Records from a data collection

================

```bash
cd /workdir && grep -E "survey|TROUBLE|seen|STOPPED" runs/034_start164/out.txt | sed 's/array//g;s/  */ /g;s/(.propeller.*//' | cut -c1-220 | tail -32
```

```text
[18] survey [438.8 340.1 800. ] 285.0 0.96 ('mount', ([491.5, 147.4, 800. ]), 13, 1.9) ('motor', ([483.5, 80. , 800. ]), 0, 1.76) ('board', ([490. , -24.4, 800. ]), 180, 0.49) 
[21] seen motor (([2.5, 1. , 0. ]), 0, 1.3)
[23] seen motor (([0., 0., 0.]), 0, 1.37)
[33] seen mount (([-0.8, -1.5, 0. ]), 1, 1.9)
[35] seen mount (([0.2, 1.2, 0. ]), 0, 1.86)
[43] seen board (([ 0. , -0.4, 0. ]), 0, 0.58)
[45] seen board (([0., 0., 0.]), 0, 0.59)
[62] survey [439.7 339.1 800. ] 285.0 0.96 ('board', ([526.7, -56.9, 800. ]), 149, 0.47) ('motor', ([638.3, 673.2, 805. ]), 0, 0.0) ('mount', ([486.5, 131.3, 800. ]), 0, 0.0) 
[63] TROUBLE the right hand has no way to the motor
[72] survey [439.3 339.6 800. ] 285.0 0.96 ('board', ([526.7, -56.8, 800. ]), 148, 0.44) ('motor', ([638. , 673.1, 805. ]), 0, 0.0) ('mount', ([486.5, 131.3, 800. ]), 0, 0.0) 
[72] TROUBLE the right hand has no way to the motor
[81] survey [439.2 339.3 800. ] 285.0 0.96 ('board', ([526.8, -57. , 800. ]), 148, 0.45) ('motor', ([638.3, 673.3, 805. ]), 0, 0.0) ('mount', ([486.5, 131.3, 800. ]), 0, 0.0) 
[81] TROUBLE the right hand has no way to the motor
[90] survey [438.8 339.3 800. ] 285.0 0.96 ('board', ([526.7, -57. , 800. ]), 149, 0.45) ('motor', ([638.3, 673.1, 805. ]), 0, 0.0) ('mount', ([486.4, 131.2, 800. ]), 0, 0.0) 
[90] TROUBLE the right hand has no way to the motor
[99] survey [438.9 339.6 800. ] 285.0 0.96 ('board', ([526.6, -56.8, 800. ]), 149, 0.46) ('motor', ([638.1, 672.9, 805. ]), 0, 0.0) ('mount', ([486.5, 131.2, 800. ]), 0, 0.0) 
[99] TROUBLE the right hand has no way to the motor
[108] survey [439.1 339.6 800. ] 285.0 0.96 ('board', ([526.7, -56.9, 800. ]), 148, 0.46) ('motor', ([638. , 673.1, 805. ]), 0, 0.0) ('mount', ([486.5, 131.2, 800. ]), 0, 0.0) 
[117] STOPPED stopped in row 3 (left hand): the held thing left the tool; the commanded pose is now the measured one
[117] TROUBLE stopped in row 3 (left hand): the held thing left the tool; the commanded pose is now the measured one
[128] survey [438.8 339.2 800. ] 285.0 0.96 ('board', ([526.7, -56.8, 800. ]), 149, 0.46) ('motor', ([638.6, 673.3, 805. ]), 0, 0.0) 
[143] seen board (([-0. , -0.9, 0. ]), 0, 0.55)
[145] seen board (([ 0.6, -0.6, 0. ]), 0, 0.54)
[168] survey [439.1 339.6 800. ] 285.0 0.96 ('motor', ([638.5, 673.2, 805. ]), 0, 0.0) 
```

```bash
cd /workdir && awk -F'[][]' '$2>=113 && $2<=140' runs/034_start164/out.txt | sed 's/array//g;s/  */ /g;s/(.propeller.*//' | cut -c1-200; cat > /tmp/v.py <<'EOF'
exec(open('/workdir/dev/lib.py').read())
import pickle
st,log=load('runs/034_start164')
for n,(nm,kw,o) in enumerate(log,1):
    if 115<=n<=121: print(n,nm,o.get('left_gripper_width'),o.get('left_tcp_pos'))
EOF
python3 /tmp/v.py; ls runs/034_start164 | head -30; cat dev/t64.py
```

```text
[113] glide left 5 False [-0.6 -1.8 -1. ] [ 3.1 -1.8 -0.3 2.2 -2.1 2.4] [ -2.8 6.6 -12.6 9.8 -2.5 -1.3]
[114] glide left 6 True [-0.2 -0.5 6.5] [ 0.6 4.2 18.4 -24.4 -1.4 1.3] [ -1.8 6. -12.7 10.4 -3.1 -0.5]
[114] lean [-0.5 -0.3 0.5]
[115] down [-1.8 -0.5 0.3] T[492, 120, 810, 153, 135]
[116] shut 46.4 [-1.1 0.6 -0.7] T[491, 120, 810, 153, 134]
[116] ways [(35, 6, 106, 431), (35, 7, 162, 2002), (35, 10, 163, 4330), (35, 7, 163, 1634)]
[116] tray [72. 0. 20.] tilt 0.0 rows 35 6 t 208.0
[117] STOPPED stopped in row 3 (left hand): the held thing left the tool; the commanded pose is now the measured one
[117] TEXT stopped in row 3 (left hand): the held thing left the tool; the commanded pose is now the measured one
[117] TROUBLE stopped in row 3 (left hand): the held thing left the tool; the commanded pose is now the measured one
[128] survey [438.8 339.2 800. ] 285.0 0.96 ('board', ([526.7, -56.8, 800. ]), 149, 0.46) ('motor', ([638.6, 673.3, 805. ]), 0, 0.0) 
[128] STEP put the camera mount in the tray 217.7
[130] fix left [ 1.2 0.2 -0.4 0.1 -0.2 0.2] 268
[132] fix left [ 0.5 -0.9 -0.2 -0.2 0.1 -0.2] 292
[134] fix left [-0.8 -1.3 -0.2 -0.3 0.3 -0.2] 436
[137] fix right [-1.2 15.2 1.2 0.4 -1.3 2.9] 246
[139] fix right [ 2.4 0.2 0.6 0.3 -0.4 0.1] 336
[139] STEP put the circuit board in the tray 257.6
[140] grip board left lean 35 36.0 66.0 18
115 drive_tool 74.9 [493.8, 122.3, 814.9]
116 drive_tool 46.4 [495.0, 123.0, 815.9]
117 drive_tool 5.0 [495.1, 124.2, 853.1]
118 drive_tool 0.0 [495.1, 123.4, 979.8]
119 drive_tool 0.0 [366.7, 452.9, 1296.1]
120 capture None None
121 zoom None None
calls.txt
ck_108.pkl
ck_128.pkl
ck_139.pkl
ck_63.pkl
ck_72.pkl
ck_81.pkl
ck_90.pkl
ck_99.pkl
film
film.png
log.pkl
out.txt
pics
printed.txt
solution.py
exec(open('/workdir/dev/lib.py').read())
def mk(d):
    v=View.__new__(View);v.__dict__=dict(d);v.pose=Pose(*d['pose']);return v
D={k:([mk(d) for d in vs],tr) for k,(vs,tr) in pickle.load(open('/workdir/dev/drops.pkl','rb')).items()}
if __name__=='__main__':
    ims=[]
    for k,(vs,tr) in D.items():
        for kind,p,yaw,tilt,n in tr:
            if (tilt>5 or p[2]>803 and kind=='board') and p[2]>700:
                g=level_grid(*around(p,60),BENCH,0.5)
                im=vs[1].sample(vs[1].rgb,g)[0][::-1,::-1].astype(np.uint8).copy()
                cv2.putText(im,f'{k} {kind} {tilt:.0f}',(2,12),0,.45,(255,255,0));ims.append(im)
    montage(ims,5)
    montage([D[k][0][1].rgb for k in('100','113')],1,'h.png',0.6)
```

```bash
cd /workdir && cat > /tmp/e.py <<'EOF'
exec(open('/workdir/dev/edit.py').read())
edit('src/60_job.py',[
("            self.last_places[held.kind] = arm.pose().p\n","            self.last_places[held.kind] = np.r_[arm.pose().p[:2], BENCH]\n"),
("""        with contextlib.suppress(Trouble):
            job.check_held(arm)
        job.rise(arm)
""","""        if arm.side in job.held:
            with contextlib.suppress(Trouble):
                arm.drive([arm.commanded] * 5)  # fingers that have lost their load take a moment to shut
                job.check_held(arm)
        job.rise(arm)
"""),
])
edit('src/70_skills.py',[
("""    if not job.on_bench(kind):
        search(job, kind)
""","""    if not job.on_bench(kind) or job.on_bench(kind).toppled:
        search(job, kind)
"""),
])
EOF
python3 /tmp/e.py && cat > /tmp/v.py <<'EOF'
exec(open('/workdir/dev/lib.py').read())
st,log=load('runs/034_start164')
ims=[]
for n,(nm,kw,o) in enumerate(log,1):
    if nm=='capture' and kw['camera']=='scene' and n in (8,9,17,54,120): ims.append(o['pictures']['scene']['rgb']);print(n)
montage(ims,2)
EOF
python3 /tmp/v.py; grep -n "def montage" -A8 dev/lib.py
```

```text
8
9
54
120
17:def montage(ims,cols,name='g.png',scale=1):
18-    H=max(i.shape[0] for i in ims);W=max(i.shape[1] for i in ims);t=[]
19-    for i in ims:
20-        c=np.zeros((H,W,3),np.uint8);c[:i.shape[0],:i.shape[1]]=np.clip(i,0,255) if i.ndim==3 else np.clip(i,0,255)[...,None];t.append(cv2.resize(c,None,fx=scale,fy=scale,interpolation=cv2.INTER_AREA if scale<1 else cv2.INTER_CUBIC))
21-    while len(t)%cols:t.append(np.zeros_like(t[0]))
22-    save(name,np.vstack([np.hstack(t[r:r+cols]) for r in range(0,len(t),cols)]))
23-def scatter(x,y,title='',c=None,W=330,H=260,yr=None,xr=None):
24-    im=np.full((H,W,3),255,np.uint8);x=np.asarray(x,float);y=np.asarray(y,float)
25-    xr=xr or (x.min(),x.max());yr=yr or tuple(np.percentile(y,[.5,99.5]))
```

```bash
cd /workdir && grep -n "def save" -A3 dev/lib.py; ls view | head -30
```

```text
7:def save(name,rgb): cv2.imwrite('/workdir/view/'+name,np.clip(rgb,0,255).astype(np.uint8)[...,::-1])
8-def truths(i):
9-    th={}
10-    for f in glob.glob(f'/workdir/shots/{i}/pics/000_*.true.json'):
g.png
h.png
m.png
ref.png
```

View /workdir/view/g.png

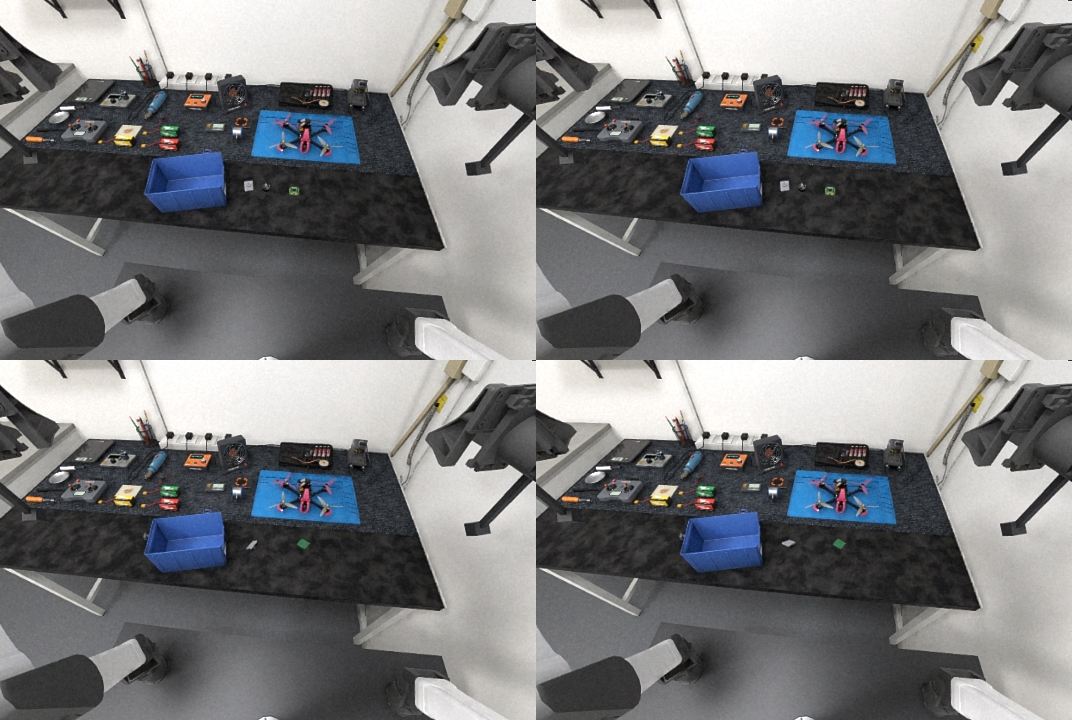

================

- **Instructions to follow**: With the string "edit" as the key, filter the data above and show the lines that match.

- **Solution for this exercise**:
exec(open('/workdir/dev/edit.py').read())
edit('src/60_job.py',[
edit('src/70_skills.py',[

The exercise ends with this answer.